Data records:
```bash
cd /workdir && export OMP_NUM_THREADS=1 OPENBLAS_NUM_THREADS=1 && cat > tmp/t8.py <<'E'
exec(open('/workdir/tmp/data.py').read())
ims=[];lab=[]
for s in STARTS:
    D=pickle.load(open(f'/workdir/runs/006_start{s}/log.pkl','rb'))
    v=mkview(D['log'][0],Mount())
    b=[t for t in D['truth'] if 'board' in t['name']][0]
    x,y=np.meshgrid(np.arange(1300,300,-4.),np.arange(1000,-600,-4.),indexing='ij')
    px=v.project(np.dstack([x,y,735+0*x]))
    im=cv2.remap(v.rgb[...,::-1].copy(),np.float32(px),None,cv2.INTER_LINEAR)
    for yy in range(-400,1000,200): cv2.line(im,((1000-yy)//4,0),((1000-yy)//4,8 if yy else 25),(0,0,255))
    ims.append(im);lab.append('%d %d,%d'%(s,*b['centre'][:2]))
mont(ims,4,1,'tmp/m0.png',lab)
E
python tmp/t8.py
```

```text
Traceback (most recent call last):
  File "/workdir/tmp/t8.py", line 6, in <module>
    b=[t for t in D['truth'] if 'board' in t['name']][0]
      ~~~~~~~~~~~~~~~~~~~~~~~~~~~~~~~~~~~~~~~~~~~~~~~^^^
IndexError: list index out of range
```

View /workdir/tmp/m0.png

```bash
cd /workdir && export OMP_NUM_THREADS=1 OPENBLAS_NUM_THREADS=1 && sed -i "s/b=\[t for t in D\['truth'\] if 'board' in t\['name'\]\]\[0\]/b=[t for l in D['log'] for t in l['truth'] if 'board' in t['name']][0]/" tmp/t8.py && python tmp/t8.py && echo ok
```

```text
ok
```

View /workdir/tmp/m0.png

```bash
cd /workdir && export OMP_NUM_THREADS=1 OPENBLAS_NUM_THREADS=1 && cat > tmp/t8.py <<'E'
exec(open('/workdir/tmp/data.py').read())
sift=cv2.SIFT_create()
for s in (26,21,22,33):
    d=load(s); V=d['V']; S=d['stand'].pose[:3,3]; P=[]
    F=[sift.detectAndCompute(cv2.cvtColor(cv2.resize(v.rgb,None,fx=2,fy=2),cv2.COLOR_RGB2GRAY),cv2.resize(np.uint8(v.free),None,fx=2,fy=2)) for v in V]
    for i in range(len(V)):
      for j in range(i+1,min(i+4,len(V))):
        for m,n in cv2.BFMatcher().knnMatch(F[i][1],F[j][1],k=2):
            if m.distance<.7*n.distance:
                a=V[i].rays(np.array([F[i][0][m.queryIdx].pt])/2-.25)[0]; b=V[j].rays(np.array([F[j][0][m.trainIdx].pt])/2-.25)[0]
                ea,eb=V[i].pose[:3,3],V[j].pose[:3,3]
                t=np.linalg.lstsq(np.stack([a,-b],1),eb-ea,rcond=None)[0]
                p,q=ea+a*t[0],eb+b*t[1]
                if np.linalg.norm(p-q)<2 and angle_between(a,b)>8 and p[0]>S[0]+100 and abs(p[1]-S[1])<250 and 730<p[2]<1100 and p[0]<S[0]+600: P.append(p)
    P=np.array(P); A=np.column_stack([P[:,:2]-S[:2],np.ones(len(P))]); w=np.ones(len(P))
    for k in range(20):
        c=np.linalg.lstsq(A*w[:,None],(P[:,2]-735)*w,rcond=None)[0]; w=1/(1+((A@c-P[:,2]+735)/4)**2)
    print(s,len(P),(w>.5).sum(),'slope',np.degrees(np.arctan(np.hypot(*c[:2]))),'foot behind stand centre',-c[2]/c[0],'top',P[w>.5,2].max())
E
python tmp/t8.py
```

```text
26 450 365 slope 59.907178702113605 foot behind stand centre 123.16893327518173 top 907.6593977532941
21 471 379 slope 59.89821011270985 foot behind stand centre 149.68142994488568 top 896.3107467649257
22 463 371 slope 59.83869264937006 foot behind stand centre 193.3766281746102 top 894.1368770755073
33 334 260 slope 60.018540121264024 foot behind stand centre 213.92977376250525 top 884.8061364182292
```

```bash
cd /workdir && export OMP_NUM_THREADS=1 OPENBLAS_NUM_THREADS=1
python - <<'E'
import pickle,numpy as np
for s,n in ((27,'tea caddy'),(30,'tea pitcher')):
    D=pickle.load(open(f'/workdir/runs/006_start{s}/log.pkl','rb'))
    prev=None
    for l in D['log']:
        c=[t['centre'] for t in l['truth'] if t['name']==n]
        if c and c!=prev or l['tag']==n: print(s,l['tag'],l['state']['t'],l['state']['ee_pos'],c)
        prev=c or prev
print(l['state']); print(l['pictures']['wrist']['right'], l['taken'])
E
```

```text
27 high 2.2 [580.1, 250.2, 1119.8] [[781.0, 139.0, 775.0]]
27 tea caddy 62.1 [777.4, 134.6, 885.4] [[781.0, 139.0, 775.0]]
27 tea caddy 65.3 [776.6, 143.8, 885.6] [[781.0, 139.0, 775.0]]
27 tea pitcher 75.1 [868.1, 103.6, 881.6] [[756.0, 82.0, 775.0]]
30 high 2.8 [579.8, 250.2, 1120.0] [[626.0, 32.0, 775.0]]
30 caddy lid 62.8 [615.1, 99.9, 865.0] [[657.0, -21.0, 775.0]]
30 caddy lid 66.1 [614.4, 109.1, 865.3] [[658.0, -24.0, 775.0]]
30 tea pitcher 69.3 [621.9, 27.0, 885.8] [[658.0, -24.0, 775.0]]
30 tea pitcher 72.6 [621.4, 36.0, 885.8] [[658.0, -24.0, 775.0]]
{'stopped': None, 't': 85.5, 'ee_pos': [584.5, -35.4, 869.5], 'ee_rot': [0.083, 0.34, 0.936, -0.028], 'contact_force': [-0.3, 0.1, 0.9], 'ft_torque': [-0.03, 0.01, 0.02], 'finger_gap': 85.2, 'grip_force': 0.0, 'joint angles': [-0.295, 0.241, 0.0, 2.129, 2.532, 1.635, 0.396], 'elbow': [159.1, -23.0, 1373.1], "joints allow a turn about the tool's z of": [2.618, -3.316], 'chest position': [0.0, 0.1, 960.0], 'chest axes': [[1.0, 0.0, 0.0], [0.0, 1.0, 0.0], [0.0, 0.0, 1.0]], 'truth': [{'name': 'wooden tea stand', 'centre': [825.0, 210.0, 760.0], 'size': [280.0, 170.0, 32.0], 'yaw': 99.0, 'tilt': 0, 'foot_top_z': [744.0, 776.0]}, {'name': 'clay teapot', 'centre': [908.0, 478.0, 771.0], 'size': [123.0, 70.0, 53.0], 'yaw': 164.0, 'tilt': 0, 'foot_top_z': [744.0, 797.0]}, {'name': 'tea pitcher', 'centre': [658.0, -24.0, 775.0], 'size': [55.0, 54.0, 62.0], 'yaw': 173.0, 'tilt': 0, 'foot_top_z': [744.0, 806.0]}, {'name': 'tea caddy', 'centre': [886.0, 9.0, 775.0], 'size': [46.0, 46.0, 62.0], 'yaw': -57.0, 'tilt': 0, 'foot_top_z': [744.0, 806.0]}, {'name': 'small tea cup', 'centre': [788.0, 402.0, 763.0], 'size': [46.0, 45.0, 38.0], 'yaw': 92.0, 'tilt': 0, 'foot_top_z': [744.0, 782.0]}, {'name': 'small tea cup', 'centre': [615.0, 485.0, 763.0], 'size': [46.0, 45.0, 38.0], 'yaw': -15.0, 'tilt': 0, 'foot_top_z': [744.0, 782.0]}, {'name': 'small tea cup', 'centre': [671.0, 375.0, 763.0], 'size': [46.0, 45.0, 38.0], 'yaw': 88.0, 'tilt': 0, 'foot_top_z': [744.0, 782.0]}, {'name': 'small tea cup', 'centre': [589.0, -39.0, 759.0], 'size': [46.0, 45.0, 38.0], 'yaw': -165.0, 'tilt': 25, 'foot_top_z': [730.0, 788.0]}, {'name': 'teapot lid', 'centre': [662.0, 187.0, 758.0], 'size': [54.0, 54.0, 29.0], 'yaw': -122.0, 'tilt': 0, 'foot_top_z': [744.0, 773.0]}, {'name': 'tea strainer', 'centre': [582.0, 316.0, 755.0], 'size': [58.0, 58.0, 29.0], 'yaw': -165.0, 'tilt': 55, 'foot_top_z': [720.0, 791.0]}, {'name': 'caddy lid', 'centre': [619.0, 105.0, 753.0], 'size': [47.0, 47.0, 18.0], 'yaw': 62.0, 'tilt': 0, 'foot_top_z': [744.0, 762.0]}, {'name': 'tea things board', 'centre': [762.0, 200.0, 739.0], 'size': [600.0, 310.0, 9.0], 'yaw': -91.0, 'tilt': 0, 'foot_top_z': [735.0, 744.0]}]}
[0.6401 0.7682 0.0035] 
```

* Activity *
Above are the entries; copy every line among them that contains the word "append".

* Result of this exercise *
    ims.append(im);lab.append('%d %d,%d'%(s,*b['centre'][:2]))
                if np.linalg.norm(p-q)<2 and angle_between(a,b)>8 and p[0]>S[0]+100 and abs(p[1]-S[1])<250 and 730<p[2]<1100 and p[0]<S[0]+600: P.append(p)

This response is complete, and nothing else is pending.